= Competition-based learning =

Competition-based learning (CBL) is a student-centered pedagogy that combines project-based learning and competitions. This can sometimes be referred to as game-based learning as well, which is different than gamification. CBL also utilizes team-based learning (or Active Collaborative Learning, ACL) and problem-based learning paradigms. Competition-based learning involves a team of students in an open-ended assignments or projects that resembles some problems students may face at the work place or in the real-world. However, the performance is being evaluated on the final completion of the project or task assigned in the course as a comparison to other groups. The aspiration is to create motivation in the students to come up with the best overall project. CBL learning relies on the competition results. Furthermore, CBL implements a reward system upon the completion of the task assigned to reinforce desired behaviors in learning environments.

== Background and advantages==
The real-world is competitive and competition has been used in teaching and learning throughout the human history around the world. Countries such as England, Singapore, and South Korea have special education programs which cater for specialist students, prompting charges of academic elitism. Currently, academic competitions are popular. According to The Institute of Competition Sciences retrieved on May 30, 2020, over 4,000,000 students participate in educational competitions in over 500 competitions across all academic subject they monitor in their network.

Many practitioners in education claim that CBL can enhance students' motivation to work harder and the learning outcomes since they are more excited about the project and potential rewards.

Competition is good in the sense that it discourages complacency and raises students' consciousness of the value of good outcomes. As a result, the keener the competition, the higher the output among students. This is manifested not only in high individual averages, but in overall high class averages. It is, therefore, a very effective tool to keep your high achievers achieving. Other benefits of CBL include the enhancement of problem-solving, creative thinking, and teamwork skills.

==Examples==
Some articles reporting competitions in across various academic subjects include
- EFFECTS OF COMPETITION IN EDUCATION: A CASE STUDY IN AN E-LEARNING ENVIRONMENT - by Iván Cantador, José M. Conde, Departamento de Ingeniería Informática, Universidad Autónoma de Madrid
- Learning through Competitions – Competition-Based Learning (CBL) - by CJ Chung, from CTL (Center for Teaching & Learning) Conference at Lawrence Technological University, April 2008
- Utilizing Project-Based Learningand Competition to DevelopStudent Skills and Interest inProducing Quality Food Items - by Willard, M.W. Duffrin, from Vol. 2, 2003—JOURNAL OF FOOD SCIENCE EDUCATION
- The Big List of Student Contests and Competitions - from We Are Teachers, weareteachers.com

Here is a comprehensive list of competitions that can be used for classes or after-school extracurricular programs.

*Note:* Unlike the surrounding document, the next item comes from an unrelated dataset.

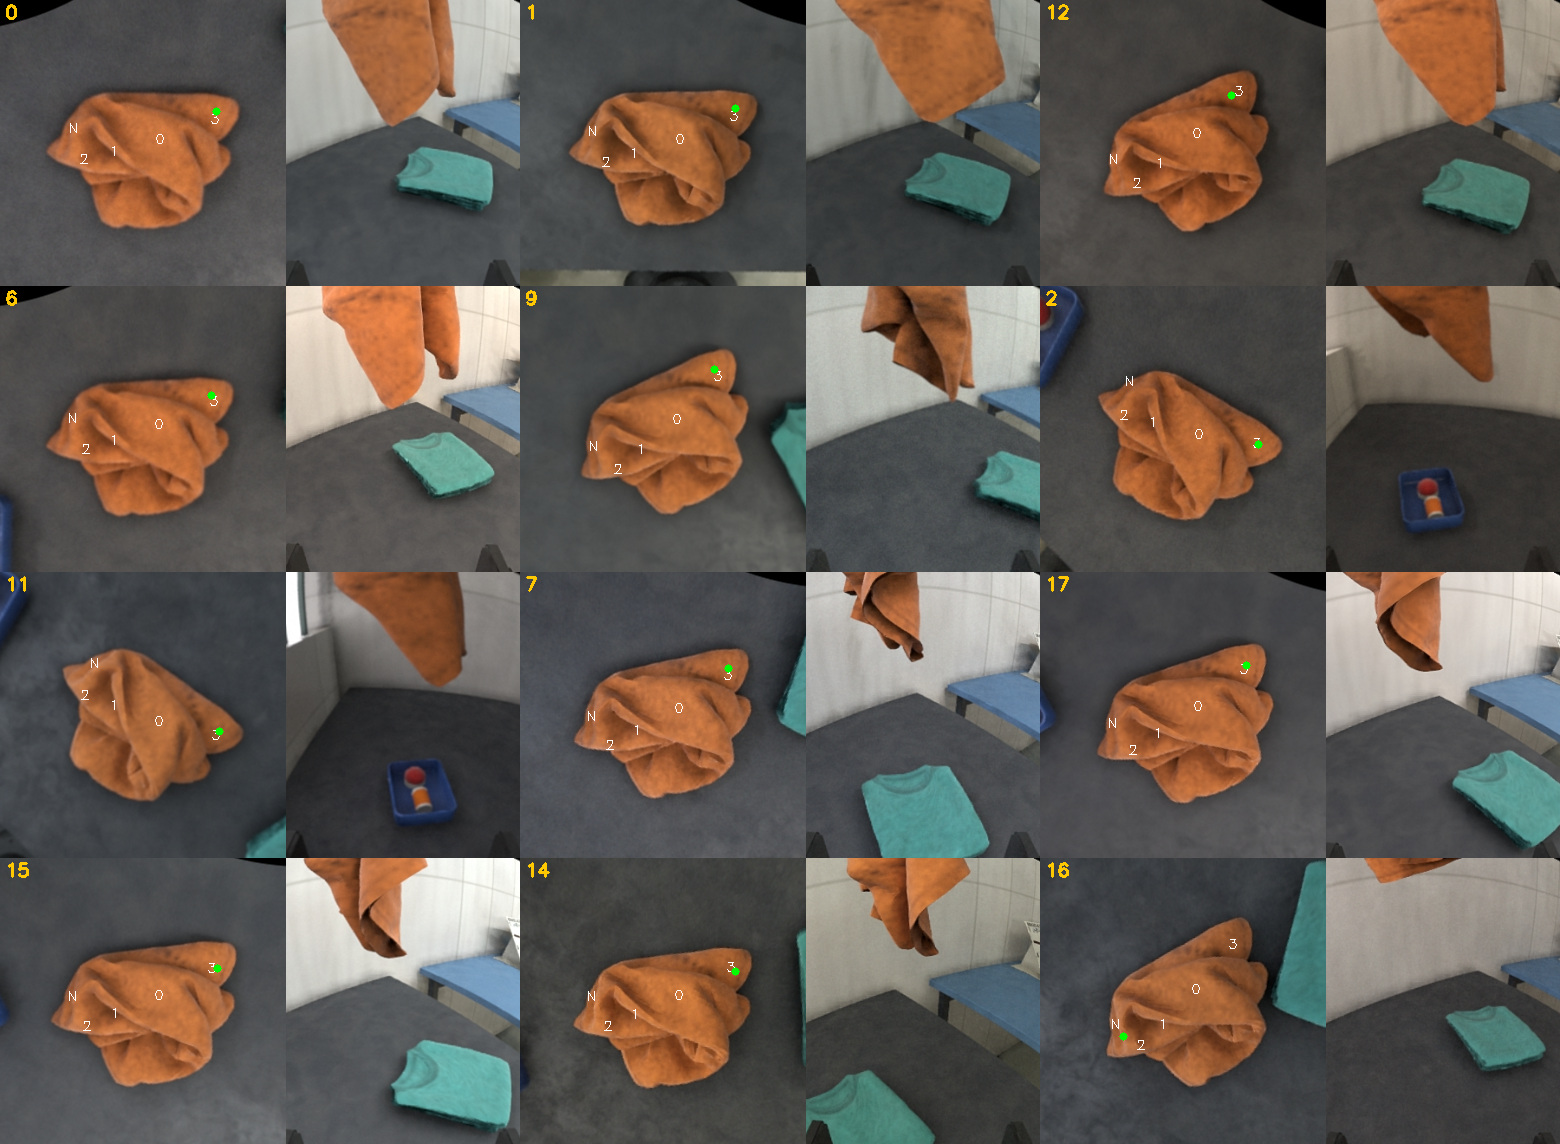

Hackathons can be examples of CBL. The purpose of a hackathon is a for a group of software developers to work together on a collaborative project. Most hackathons are competitions where several teams are competing to create prototypes that innovate on a theme or improve upon an existing project.

==Criticism==
Some people think in class competition is not good, since it is discouraging when others always seem to do better than you. Critics of competition as a motivating factor in education systems, such as Alfie Kohn, argue that competition actually has a net negative influence on the achievement levels of students.

Competition can easily lead to stress, anxiety and disappointment, especially if it promotes academic competition between "individual" students. This stress can force students to push back other interests and extracurricular activities, leading to an unbalanced school life. A poor competition result may affect students' emotions or hurt their confidence. If a competition does not provide students with a goal that is attainable for nearly everyone, the activity becomes unbalanced, with some jumping ahead and others ending up left in the dust. This is the kind of competition that will lead to a diminished desire to participate in related activities or subject fields. An unhealthy competition may be one that is focused on winning instead of moving toward on learning a new skill or working as a team. Therefore, the design of CBL methodologies needs to focus on driving students to collaboratively achieve learning outcomes, not just winning the competition.